季揚蹙眉,這會兒算是徹徹底底的確定了,今天這個李睦華,從頭到尾就沒有安好心,現在信號也斷了,申小姐在裡面,也不知道是遇到了什麼事,他捉摸了一下,還是貼身站在了轉交處,給顧彥深撥了個電話。
將這裡的情況大概說了一下,就聽到顧彥深有些氣喘的低沉男聲,“——再5分鐘,過一個路口我就到了,你不要等,馬上去房間裡,把子衿帶出來!”
季揚得到了命令,掛了電話,就直接走過去。
門口站着的男人,一見到季揚,眼神一凌,馬上就攔在了正門口,口氣很是張狂,“你是誰?誰允許你上來的?馬上離開這裡!”
季揚一句廢話都不說,就在對面男人話音剛落的一瞬間,他陡然擡腿,就在那麼一眨眼的時間裡,掃腿過去,皮鞋的後跟,重重地踹在了男人的耳蝸處,準確無誤,就這麼一招斃命,他的速度飛快,所以對方壓根就沒有任何反手的機會。
男人悶哼了一聲,重重地摔倒在地上,季揚趁機跑過去,伸手一把按住了男人的肩膀,另一隻手捏成了拳頭,對準了男人的臉,就是用力一拳。
對方連哀叫的機會都沒有,眼睛一閉,就暈了過去。
…………
解決完了這個人,季揚也沒有時間處理他,快速起身,貼近房門口,伸手擰了擰門把,發現門被反鎖了,他這個時候又後悔,自己剛剛不應該讓那個經理下去,這會兒想要找個鑰匙還要浪費時間!
季揚正在想着,自己應該如何想辦法在最短的時間裡,進.入這個房間的時候,身後忽然傳來一陣急促又凌亂的腳步聲,然後就斷斷續續地聽到有人巍巍顫顫的說着——
“……顧總,真的很抱歉,我……我真的不清楚,原來有顧總您的朋友上來了……這個事情,我們酒店……酒店的工作人員真的不清楚,顧總……”
——是顧彥深來了!
季揚總算是稍稍鬆了一口氣,他越過已經被自己弄暈了的人,在轉角處,果然是見到了一臉嚴肅的男人。
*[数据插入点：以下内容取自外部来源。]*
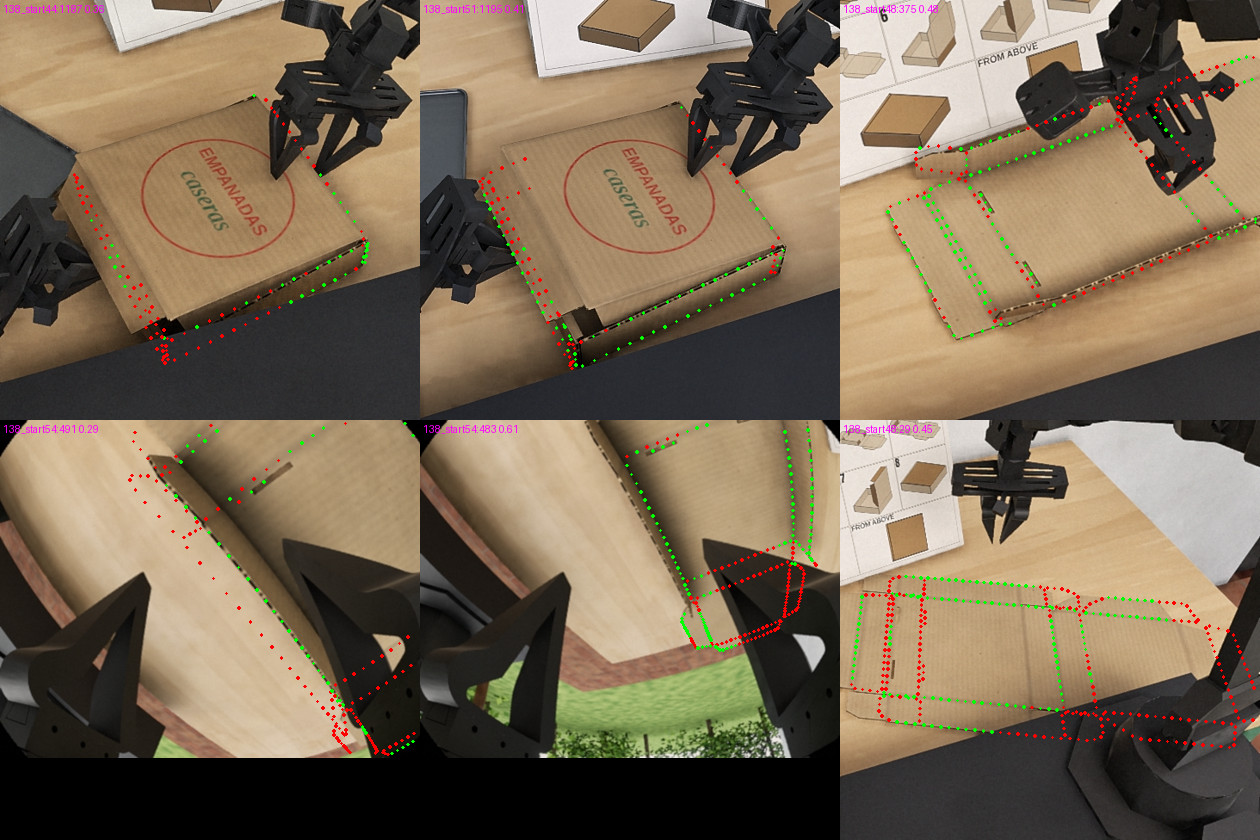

顧彥深眉峰微微蹙着,一手插着西褲口袋,一手捏着手機,他今天穿的是並不是正統的西裝,上面是一件駝色的針織棉休閒裝,下面一條黑色的褲子,褲腿上面有着明顯的污漬,不過顏色太深,看不太清楚,他的黑髮有些凌亂,而且站的近了,甚至是可以在他飽滿的額頭上面看到滲出來的汗水。
季揚聽他開口,一貫都是平穩內斂的嗓音,此刻卻是有些明顯的不穩,“把房門給我打開!”
那是剛剛被季揚丟進了電梯裡的經理,他這邊下了樓,就見到顧彥深一臉行色匆匆地跑過來,剛剛的季揚他是不認識,但是此刻站在他面前的顧彥深,他哪裡還會不認識?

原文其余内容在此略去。